Adotado como a única fonte de resolução de conflitos em países como os Estados Unidos e Inglaterra, o sistema do Tribunal do Júri no Brasil se destina a julgar os crimes dolosos contra a vida (homicídio; infanticídio; instigação, induzimento ou auxílio ao suicídio; e aborto), tentados ou consumados.
Com o intuito de submeter o réu ao julgamento pela
comunidade que o “conhece”, o órgão composto por sete juízes leigos,
privilegia, dentre outras coisas, a oralidade, a transparência e,
especialmente, a falta de interesse carreirista, mais ligado a magistrados
legitimamente vinculados ao aparelho estatal. Aqui, a tarefa do Estado-Juiz é a de
garantidor, atuando apenas para garantir o cumprimento das regras
constitucionais impostas a ambas as partes.
Após o advento da lei 11.689/2008, essa necessidade
da falta de interesse carreirista ganhou contornos ainda mais fortes com a
regra da rotatividade para jurados. Aquele que participa de um julgamento como
jurado fica por cerca de dois anos impedido de participar de outro na mesma
condição (art. 426, §4º do CPP). O desrespeito a isso, aliás, deve gerar
nulidade absoluta.
O projeto de reforma do Código de Processo Penal
engendrado em 2008, vigente por foça da lei que citamos acima, é de autoria da
professora Ada Pellegrini Grinover, que propôs uma alteração de modelo e não de
procedimentos apenas. Quer-se, portanto, um modelo iluminista e cada vez mais
democrático, mas a ideia vem padecendo com as interpretações apegadas ao
sistema anterior, de influência fascista.
Dessa forma, com o modelo de viés garantista, no
Tribunal do Júri o sigilo não é apenas do voto, mas de todo o processo de
votação. Contudo, os jurados não podem depois do julgamento, sair falando dos
fundamentos de seus votos, o que, em acontecendo, pode gerar nulidade e
precedente perigoso se não for coibido, pois abala a credibilidade da
instituição do júri, possibilitando a interferência externa.

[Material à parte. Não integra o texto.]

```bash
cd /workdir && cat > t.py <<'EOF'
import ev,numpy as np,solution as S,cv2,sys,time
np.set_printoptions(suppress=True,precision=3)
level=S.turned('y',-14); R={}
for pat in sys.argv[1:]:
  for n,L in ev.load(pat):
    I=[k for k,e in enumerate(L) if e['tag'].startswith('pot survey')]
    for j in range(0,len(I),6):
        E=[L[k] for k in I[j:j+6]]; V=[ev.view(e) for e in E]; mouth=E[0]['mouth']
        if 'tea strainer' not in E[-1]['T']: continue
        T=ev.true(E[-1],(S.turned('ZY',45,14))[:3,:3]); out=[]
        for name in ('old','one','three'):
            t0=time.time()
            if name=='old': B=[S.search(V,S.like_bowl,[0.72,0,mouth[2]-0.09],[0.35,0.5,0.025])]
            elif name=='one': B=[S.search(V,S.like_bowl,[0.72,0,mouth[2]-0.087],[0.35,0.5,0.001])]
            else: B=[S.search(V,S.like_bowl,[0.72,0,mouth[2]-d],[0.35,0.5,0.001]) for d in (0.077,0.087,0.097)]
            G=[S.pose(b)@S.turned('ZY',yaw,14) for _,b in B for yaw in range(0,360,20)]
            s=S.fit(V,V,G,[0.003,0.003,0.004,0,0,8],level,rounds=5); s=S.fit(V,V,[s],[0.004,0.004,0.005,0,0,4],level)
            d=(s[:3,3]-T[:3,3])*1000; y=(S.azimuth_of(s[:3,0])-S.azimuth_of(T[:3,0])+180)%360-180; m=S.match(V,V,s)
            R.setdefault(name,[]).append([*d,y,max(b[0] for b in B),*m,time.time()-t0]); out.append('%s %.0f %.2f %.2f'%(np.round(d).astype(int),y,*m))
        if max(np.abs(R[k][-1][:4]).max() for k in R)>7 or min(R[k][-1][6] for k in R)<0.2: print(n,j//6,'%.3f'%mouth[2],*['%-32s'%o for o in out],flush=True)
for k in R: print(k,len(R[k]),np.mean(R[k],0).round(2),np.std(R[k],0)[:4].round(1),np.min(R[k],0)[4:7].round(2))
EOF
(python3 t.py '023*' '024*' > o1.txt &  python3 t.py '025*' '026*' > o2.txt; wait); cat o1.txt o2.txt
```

Decidido o mérito, a acusação não pode recorrer com
base em decisão manifestamente contrária às provas dos autos, já que, para
absolver, os jurados não precisam, e nem podem, fundamentar. Essa exigência se
dá apenas para julgamentos técnicos, que obrigam fundamentação de cunho
técnico-jurídico. O jurado pode absolver mesmo que a defesa não sustente a
absolvição.
Assim, a constitucional soberania da decisão do júri, jamais alterada por instâncias superiores, sem a necessidade de fundamentação do conselho de sentença, obsta recurso acusatório que questione o mérito. O Tribunal do Júri é composto por leigos justamente para julgar com base no grau de reprovabilidade social do fato e não no status técnico-jurídico do arcabouço probatório, pois este muitas vezes engessa o julgador.
Cabe-nos esclarecer, por oportuno, que a Corte
Suprema brasileira tem admitido recursos da acusação com esse fundamento,
sustentado compatibilidade da previsão do art. 593, inciso III, alínea “d”, do
Código de Processo Penal com a Constituição da República no art. 5º, inciso
XXXVIII.
Mas com o advento e a vigência dos novos paradigmas garantistas, assim defendido por Adel El Tasse e outros renomados autores, ao Ministério Público, resta recorrer exclusivamente para: arguir nulidade; quando for a sentença do juiz-presidente contrária à lei expressa ou à decisão dos jurados; ou quando houver erro ou injustiça no tocante à aplicação da pena ou da medida de segurança (art. 593, inciso III, do CPP).
Por fim, familiarizar a sociedade da importância e
das nuances do Tribunal do Júri, além de provocar o legislador para discutir
sua eventual ampliação, como o mais representativo instrumento democrático de
resolução de conflitos que temos, é a nossa principal intenção nessa apertada
síntese.
A cada julgamento exposto com pompa pela mídia
percebe-se o interesse, a curiosidade, a euforia com os procedimentos, reações
antes somente provocadas em eventos esportivos. O Tribunal do Júri
popularizou-se e, como todo conflito que envolva o Direito Penal atualmente,
virou produto, muitas vezes mais atrativo e acessado pelas redes virtuais do
que a maior festa popular brasileira: o carnaval.